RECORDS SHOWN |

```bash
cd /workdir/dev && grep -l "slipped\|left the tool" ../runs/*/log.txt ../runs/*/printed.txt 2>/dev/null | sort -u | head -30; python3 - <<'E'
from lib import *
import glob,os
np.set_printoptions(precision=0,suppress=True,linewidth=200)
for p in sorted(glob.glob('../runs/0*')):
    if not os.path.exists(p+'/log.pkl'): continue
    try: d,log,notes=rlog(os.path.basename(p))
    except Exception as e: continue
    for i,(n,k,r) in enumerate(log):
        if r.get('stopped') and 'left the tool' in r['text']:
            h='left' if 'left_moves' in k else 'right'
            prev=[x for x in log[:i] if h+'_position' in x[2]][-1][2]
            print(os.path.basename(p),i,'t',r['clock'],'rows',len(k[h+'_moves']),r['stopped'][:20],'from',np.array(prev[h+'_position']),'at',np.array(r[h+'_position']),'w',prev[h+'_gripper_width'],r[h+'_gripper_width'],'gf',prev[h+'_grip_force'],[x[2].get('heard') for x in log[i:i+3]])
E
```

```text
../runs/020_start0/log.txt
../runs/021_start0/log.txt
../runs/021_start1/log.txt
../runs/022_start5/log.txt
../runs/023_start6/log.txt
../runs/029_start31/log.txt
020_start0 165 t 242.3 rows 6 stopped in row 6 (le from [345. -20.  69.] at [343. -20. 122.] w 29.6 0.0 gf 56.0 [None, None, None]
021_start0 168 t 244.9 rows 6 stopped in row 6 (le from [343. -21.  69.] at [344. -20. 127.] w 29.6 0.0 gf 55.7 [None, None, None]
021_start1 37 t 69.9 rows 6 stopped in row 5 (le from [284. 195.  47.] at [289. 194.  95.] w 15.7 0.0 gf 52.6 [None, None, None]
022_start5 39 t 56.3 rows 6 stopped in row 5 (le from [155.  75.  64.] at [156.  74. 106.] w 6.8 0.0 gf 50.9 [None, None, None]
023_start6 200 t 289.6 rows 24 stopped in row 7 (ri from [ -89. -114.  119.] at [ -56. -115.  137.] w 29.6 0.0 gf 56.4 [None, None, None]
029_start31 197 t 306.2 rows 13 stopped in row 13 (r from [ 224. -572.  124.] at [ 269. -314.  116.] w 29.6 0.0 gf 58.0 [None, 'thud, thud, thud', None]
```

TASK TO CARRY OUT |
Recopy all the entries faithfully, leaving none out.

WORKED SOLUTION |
```bash
cd /workdir/dev && grep -l "slipped\|left the tool" ../runs/*/log.txt ../runs/*/printed.txt 2>/dev/null | sort -u | head -30; python3 - <<'E'
from lib import *
import glob,os
np.set_printoptions(precision=0,suppress=True,linewidth=200)
for p in sorted(glob.glob('../runs/0*')):
    if not os.path.exists(p+'/log.pkl'): continue
    try: d,log,notes=rlog(os.path.basename(p))
    except Exception as e: continue
    for i,(n,k,r) in enumerate(log):
        if r.get('stopped') and 'left the tool' in r['text']:
            h='left' if 'left_moves' in k else 'right'
            prev=[x for x in log[:i] if h+'_position' in x[2]][-1][2]
            print(os.path.basename(p),i,'t',r['clock'],'rows',len(k[h+'_moves']),r['stopped'][:20],'from',np.array(prev[h+'_position']),'at',np.array(r[h+'_position']),'w',prev[h+'_gripper_width'],r[h+'_gripper_width'],'gf',prev[h+'_grip_force'],[x[2].get('heard') for x in log[i:i+3]])
E
```

```text
../runs/020_start0/log.txt
../runs/021_start0/log.txt
../runs/021_start1/log.txt
../runs/022_start5/log.txt
../runs/023_start6/log.txt
../runs/029_start31/log.txt
020_start0 165 t 242.3 rows 6 stopped in row 6 (le from [345. -20.  69.] at [343. -20. 122.] w 29.6 0.0 gf 56.0 [None, None, None]
021_start0 168 t 244.9 rows 6 stopped in row 6 (le from [343. -21.  69.] at [344. -20. 127.] w 29.6 0.0 gf 55.7 [None, None, None]
021_start1 37 t 69.9 rows 6 stopped in row 5 (le from [284. 195.  47.] at [289. 194.  95.] w 15.7 0.0 gf 52.6 [None, None, None]
022_start5 39 t 56.3 rows 6 stopped in row 5 (le from [155.  75.  64.] at [156.  74. 106.] w 6.8 0.0 gf 50.9 [None, None, None]
023_start6 200 t 289.6 rows 24 stopped in row 7 (ri from [ -89. -114.  119.] at [ -56. -115.  137.] w 29.6 0.0 gf 56.4 [None, None, None]
029_start31 197 t 306.2 rows 13 stopped in row 13 (r from [ 224. -572.  124.] at [ 269. -314.  116.] w 29.6 0.0 gf 58.0 [None, 'thud, thud, thud', None]
```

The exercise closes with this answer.